The OWASP Gen AI Security Project has achieved significant recognition in the cybersecurity and AI governance communities, serving as a vital resource for identifying and mitigating risks associated with large language models. This initiative has actively collaborated with esteemed organizations, including MITRE, NIST, UK government entities, and various Linux Foundation projects, ensuring a comprehensive and well-informed approach to AI security. Through these strategic partnerships, the project has integrated expert insights, industry best practices, and global policy frameworks, reinforcing its role in promoting secure and responsible AI deployment across multiple sectors.

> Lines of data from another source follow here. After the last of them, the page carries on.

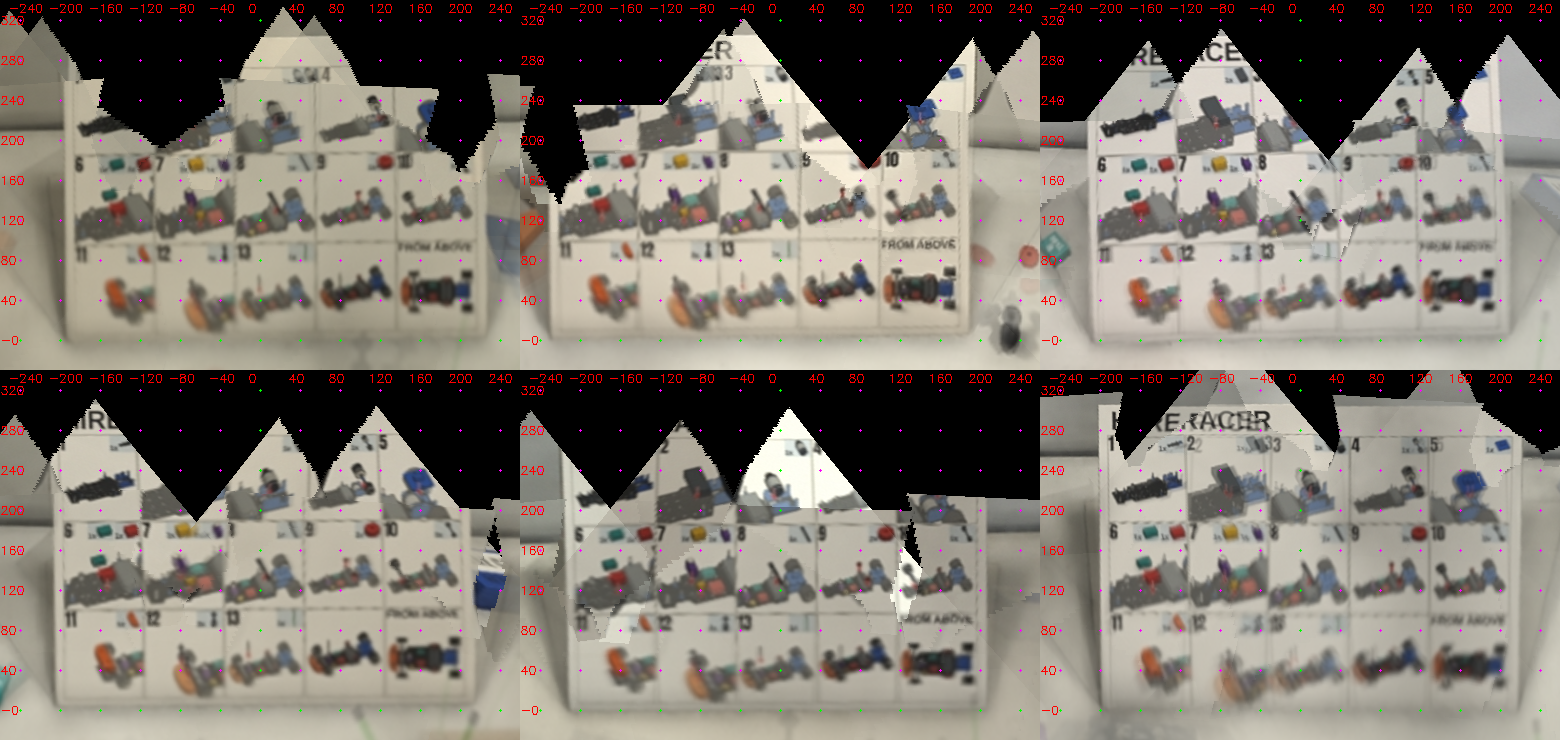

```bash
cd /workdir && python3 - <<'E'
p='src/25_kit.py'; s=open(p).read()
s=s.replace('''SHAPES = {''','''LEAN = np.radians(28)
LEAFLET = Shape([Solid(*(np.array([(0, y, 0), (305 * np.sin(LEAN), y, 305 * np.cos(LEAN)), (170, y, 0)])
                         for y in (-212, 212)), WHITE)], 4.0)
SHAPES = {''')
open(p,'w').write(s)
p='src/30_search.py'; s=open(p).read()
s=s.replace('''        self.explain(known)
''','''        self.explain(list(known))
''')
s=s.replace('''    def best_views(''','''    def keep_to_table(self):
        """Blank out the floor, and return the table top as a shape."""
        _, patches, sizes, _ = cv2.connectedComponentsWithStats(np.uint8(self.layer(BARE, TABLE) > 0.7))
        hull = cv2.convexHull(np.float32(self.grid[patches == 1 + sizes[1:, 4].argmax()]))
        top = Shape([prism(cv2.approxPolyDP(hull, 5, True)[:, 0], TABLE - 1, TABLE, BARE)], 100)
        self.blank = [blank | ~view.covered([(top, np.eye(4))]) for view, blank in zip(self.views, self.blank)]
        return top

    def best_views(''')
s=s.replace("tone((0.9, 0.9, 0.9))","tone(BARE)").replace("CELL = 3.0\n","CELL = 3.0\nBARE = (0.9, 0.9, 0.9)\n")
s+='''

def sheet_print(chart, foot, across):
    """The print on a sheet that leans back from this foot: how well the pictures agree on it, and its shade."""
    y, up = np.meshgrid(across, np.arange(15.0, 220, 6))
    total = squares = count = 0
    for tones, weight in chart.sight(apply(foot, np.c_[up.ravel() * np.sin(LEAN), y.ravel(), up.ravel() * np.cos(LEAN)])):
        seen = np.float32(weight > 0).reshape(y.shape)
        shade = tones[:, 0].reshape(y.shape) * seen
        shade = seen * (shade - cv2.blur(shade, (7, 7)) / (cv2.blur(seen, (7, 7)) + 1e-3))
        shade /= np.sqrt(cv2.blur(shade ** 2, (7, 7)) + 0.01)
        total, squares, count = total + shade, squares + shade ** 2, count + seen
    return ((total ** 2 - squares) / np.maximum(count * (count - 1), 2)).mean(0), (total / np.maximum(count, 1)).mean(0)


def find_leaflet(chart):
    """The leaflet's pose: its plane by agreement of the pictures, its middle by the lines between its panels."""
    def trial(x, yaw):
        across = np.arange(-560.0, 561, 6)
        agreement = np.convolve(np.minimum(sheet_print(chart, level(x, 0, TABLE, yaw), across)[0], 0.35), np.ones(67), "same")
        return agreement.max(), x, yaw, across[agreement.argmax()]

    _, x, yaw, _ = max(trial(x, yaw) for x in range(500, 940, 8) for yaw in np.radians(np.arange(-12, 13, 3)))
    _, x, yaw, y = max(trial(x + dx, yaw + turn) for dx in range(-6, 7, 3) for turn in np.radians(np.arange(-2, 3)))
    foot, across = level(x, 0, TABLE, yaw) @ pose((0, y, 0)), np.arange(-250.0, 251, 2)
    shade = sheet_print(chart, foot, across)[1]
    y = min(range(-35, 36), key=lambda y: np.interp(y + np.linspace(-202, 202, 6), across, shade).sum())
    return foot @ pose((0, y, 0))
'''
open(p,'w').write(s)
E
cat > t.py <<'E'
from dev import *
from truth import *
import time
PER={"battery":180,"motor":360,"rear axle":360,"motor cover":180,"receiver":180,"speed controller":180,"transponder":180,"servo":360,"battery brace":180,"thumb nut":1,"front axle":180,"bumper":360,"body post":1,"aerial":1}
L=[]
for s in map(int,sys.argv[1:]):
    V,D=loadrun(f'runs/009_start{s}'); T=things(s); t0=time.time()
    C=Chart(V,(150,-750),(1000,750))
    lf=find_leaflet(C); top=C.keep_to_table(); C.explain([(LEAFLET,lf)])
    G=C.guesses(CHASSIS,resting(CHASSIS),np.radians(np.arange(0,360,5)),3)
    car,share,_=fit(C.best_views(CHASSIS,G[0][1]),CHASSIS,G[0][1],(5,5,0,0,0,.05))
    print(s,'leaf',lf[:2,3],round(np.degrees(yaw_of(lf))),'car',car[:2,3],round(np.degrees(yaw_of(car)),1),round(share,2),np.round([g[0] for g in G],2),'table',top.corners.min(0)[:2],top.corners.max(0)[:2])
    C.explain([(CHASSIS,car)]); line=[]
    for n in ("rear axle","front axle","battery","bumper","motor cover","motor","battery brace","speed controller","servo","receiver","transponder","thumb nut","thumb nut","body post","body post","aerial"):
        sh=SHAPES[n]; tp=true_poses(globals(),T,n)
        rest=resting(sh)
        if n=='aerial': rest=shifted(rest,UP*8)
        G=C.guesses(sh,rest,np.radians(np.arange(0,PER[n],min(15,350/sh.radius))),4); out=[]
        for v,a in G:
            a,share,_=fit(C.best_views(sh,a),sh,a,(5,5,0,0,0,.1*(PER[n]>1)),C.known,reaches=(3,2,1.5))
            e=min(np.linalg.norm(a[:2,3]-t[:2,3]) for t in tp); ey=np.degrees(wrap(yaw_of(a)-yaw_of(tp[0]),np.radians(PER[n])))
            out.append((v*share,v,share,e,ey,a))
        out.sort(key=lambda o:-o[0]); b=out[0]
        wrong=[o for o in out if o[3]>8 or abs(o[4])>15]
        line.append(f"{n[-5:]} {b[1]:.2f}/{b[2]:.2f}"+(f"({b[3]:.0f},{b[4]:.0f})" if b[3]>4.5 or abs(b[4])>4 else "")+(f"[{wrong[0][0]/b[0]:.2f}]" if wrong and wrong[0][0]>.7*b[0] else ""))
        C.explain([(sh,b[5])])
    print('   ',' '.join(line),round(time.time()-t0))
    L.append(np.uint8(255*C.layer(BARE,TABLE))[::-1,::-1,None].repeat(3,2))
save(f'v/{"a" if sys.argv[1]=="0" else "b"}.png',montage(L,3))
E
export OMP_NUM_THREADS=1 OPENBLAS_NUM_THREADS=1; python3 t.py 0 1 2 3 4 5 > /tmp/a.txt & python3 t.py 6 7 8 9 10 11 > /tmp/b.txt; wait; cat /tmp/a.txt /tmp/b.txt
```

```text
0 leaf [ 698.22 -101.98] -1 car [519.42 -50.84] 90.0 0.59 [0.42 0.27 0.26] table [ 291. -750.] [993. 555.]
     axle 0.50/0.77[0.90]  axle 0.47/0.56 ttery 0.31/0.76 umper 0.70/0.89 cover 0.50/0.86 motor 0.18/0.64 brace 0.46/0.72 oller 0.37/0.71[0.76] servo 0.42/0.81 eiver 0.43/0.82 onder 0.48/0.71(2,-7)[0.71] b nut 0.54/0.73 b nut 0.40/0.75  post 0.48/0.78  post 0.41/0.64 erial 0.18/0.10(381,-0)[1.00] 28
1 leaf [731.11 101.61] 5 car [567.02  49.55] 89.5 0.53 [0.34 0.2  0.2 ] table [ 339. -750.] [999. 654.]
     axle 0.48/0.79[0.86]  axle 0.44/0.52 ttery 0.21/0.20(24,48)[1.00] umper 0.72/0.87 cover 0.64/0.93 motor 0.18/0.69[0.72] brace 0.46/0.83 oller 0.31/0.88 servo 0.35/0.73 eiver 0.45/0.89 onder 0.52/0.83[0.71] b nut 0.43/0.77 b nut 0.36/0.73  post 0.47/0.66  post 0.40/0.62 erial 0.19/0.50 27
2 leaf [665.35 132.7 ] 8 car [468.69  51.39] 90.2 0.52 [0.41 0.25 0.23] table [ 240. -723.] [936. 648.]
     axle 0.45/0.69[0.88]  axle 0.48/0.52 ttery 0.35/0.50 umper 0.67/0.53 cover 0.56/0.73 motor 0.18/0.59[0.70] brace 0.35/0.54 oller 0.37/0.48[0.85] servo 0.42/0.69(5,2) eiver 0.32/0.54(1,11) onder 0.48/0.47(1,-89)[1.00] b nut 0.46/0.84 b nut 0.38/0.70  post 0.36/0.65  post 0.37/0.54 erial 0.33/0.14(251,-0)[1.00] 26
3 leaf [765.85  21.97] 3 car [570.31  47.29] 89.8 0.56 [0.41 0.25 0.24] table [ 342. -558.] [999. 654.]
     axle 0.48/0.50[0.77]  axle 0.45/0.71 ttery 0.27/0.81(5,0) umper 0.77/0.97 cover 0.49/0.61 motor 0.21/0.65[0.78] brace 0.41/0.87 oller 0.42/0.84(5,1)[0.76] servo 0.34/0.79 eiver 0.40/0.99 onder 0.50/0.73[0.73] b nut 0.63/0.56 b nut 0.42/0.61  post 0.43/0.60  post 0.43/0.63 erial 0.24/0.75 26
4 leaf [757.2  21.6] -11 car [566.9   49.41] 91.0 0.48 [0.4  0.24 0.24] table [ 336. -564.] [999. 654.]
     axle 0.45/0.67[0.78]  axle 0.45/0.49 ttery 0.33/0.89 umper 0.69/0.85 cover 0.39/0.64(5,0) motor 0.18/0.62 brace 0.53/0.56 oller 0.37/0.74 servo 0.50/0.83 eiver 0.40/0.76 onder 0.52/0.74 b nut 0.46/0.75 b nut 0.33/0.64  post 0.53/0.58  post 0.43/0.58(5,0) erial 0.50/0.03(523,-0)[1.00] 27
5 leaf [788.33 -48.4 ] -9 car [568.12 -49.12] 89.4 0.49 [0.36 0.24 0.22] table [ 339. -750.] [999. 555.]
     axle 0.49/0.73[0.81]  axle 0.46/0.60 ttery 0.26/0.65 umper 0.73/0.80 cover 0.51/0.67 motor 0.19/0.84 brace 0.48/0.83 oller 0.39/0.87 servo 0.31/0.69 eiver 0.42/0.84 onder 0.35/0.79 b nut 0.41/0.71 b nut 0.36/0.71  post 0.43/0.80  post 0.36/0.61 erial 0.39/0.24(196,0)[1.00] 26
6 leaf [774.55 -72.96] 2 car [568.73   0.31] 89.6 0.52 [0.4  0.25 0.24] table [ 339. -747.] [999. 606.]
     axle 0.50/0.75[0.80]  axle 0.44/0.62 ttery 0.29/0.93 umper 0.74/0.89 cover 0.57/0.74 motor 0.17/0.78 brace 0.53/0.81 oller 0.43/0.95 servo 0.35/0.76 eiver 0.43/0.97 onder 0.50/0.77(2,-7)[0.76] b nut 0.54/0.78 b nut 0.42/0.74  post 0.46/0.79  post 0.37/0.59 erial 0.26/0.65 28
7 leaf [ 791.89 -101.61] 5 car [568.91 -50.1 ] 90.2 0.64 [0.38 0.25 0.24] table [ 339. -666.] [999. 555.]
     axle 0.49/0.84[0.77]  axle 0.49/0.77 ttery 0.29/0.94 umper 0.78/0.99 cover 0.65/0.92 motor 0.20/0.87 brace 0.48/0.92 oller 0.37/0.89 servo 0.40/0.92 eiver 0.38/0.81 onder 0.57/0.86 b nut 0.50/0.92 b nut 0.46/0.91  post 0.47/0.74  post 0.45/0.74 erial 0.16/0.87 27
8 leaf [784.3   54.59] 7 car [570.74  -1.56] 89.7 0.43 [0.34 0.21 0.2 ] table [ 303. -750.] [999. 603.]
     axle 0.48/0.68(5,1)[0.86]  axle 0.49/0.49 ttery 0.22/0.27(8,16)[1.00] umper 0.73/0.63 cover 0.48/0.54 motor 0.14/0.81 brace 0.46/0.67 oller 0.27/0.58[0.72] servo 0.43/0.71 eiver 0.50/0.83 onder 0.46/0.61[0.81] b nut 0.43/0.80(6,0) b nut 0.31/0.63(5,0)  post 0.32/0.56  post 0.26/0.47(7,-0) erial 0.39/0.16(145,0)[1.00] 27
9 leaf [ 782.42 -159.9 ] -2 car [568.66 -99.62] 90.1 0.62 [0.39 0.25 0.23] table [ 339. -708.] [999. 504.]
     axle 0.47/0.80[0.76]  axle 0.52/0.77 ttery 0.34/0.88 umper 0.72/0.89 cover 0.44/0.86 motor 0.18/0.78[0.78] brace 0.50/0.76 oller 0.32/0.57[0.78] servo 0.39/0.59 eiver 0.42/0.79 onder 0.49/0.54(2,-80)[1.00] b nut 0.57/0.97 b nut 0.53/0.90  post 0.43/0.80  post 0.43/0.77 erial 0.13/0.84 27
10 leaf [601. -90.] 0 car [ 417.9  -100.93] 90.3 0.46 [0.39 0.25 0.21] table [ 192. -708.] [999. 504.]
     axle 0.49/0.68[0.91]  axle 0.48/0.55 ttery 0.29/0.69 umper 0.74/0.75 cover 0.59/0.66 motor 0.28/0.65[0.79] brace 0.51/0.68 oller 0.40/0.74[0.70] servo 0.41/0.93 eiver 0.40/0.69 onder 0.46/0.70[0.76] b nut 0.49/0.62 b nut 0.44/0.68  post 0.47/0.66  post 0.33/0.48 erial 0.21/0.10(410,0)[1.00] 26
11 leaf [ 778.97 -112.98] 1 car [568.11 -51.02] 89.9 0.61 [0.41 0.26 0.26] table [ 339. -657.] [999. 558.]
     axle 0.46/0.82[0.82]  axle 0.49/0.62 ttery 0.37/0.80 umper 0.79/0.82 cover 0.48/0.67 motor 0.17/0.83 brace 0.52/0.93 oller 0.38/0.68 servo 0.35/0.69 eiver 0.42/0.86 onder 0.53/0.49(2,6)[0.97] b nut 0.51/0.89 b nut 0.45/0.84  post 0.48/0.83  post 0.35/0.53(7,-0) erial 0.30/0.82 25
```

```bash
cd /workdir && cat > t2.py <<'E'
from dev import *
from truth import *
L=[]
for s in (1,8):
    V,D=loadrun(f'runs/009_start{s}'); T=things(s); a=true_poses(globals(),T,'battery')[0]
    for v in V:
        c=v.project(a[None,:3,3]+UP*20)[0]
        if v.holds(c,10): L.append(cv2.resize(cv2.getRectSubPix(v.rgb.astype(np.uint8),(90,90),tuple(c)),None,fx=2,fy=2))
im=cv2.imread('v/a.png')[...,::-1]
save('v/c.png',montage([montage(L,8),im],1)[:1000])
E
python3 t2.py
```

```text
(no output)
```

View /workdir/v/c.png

Global Impact and Future Outlook
The OWASP AI Security Project has grown into a truly global initiative, with research and resources now available in over 8 languages, including Portuguese, German, French, Hindi, Persian, Simplified Chinese, Japanese, and Spanish, with more translations in progress. This localization effort ensures that organizations worldwide can access and implement AI security best practices.
All OWASP research is conducted by expert volunteers from security and AI fields, and all outputs are licensed under open-source licenses, ensuring accessibility and community-driven improvements.
Today, the OWASP Gen AI Security Project stands as the fastest-growing global community of security and AI experts, providing practical, peer-reviewed insights and resources. As generative AI continues to evolve, OWASP remains committed to advancing AI security research, refining risk mitigation strategies, and ensuring organizations can confidently deploy and manage secure AI systems.